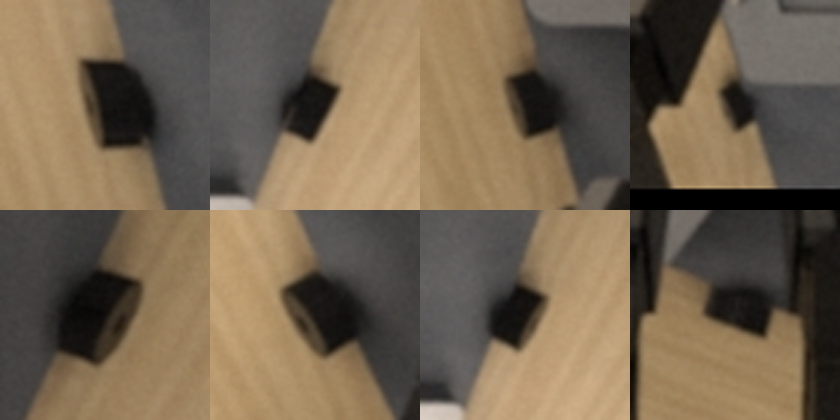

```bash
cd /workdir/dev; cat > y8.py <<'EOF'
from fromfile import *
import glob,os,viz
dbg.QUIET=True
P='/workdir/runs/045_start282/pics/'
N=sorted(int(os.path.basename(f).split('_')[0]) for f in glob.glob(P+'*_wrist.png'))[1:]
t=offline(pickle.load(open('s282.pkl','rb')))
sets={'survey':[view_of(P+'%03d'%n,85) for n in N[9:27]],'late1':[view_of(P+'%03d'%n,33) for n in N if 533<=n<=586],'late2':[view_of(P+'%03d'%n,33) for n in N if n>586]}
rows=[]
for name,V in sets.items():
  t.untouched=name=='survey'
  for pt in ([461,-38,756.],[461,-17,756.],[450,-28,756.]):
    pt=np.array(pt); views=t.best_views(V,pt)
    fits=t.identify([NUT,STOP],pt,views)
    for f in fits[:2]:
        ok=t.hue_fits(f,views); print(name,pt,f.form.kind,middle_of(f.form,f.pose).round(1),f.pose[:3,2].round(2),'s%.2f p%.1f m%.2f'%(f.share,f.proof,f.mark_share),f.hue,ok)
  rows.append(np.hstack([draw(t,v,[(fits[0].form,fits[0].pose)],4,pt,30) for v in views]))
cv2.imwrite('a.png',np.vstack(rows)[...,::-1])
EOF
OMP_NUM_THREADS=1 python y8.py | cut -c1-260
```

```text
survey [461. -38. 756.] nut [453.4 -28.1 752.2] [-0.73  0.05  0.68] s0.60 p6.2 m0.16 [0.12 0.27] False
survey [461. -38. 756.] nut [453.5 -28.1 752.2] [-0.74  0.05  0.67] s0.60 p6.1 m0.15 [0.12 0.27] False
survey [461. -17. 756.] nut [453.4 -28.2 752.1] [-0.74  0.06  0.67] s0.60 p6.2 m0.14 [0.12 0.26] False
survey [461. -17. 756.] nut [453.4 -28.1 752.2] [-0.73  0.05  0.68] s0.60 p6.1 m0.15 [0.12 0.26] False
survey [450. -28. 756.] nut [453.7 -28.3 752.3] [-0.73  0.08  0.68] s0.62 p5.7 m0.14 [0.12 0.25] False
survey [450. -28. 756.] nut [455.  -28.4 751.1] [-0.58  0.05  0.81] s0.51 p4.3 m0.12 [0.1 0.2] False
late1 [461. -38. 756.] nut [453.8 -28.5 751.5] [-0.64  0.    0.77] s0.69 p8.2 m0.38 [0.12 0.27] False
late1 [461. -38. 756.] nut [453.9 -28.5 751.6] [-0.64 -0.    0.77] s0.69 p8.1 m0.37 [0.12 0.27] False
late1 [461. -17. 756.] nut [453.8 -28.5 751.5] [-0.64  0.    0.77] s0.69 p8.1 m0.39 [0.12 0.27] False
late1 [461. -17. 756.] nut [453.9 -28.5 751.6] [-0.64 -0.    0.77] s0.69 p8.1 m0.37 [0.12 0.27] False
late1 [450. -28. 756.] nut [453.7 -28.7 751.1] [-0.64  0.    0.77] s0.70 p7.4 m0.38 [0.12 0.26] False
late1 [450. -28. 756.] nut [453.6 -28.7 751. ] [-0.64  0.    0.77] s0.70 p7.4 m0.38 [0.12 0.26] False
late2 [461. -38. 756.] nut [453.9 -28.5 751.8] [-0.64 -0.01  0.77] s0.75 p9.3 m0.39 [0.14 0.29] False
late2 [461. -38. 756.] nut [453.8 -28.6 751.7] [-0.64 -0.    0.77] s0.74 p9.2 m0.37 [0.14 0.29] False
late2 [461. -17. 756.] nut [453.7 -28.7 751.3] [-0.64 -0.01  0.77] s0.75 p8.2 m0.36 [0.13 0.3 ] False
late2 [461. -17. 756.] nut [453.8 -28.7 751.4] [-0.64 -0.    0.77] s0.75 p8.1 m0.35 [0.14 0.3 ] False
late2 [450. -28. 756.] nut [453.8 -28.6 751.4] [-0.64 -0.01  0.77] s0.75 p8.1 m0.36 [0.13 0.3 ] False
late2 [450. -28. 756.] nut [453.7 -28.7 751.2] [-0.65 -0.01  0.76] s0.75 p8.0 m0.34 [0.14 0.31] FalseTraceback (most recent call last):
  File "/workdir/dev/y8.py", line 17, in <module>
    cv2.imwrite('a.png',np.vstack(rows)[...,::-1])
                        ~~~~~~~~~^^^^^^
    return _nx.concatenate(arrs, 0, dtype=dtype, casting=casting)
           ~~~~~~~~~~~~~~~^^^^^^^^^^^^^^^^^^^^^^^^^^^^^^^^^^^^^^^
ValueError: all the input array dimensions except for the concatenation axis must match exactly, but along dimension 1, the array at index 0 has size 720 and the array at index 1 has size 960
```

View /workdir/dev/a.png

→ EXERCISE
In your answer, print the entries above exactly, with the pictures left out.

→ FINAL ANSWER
```bash
cd /workdir/dev; cat > y8.py <<'EOF'
from fromfile import *
import glob,os,viz
dbg.QUIET=True
P='/workdir/runs/045_start282/pics/'
N=sorted(int(os.path.basename(f).split('_')[0]) for f in glob.glob(P+'*_wrist.png'))[1:]
t=offline(pickle.load(open('s282.pkl','rb')))
sets={'survey':[view_of(P+'%03d'%n,85) for n in N[9:27]],'late1':[view_of(P+'%03d'%n,33) for n in N if 533<=n<=586],'late2':[view_of(P+'%03d'%n,33) for n in N if n>586]}
rows=[]
for name,V in sets.items():
  t.untouched=name=='survey'
  for pt in ([461,-38,756.],[461,-17,756.],[450,-28,756.]):
    pt=np.array(pt); views=t.best_views(V,pt)
    fits=t.identify([NUT,STOP],pt,views)
    for f in fits[:2]:
        ok=t.hue_fits(f,views); print(name,pt,f.form.kind,middle_of(f.form,f.pose).round(1),f.pose[:3,2].round(2),'s%.2f p%.1f m%.2f'%(f.share,f.proof,f.mark_share),f.hue,ok)
  rows.append(np.hstack([draw(t,v,[(fits[0].form,fits[0].pose)],4,pt,30) for v in views]))
cv2.imwrite('a.png',np.vstack(rows)[...,::-1])
EOF
OMP_NUM_THREADS=1 python y8.py | cut -c1-260
```

```text
survey [461. -38. 756.] nut [453.4 -28.1 752.2] [-0.73  0.05  0.68] s0.60 p6.2 m0.16 [0.12 0.27] False
survey [461. -38. 756.] nut [453.5 -28.1 752.2] [-0.74  0.05  0.67] s0.60 p6.1 m0.15 [0.12 0.27] False
survey [461. -17. 756.] nut [453.4 -28.2 752.1] [-0.74  0.06  0.67] s0.60 p6.2 m0.14 [0.12 0.26] False
survey [461. -17. 756.] nut [453.4 -28.1 752.2] [-0.73  0.05  0.68] s0.60 p6.1 m0.15 [0.12 0.26] False
survey [450. -28. 756.] nut [453.7 -28.3 752.3] [-0.73  0.08  0.68] s0.62 p5.7 m0.14 [0.12 0.25] False
survey [450. -28. 756.] nut [455.  -28.4 751.1] [-0.58  0.05  0.81] s0.51 p4.3 m0.12 [0.1 0.2] False
late1 [461. -38. 756.] nut [453.8 -28.5 751.5] [-0.64  0.    0.77] s0.69 p8.2 m0.38 [0.12 0.27] False
late1 [461. -38. 756.] nut [453.9 -28.5 751.6] [-0.64 -0.    0.77] s0.69 p8.1 m0.37 [0.12 0.27] False
late1 [461. -17. 756.] nut [453.8 -28.5 751.5] [-0.64  0.    0.77] s0.69 p8.1 m0.39 [0.12 0.27] False
late1 [461. -17. 756.] nut [453.9 -28.5 751.6] [-0.64 -0.    0.77] s0.69 p8.1 m0.37 [0.12 0.27] False
late1 [450. -28. 756.] nut [453.7 -28.7 751.1] [-0.64  0.    0.77] s0.70 p7.4 m0.38 [0.12 0.26] False
late1 [450. -28. 756.] nut [453.6 -28.7 751. ] [-0.64  0.    0.77] s0.70 p7.4 m0.38 [0.12 0.26] False
late2 [461. -38. 756.] nut [453.9 -28.5 751.8] [-0.64 -0.01  0.77] s0.75 p9.3 m0.39 [0.14 0.29] False
late2 [461. -38. 756.] nut [453.8 -28.6 751.7] [-0.64 -0.    0.77] s0.74 p9.2 m0.37 [0.14 0.29] False
late2 [461. -17. 756.] nut [453.7 -28.7 751.3] [-0.64 -0.01  0.77] s0.75 p8.2 m0.36 [0.13 0.3 ] False
late2 [461. -17. 756.] nut [453.8 -28.7 751.4] [-0.64 -0.    0.77] s0.75 p8.1 m0.35 [0.14 0.3 ] False
late2 [450. -28. 756.] nut [453.8 -28.6 751.4] [-0.64 -0.01  0.77] s0.75 p8.1 m0.36 [0.13 0.3 ] False
late2 [450. -28. 756.] nut [453.7 -28.7 751.2] [-0.65 -0.01  0.76] s0.75 p8.0 m0.34 [0.14 0.31] FalseTraceback (most recent call last):
  File "/workdir/dev/y8.py", line 17, in <module>
    cv2.imwrite('a.png',np.vstack(rows)[...,::-1])
                        ~~~~~~~~~^^^^^^
    return _nx.concatenate(arrs, 0, dtype=dtype, casting=casting)
           ~~~~~~~~~~~~~~~^^^^^^^^^^^^^^^^^^^^^^^^^^^^^^^^^^^^^^^
ValueError: all the input array dimensions except for the concatenation axis must match exactly, but along dimension 1, the array at index 0 has size 720 and the array at index 1 has size 960
```

View /workdir/dev/a.png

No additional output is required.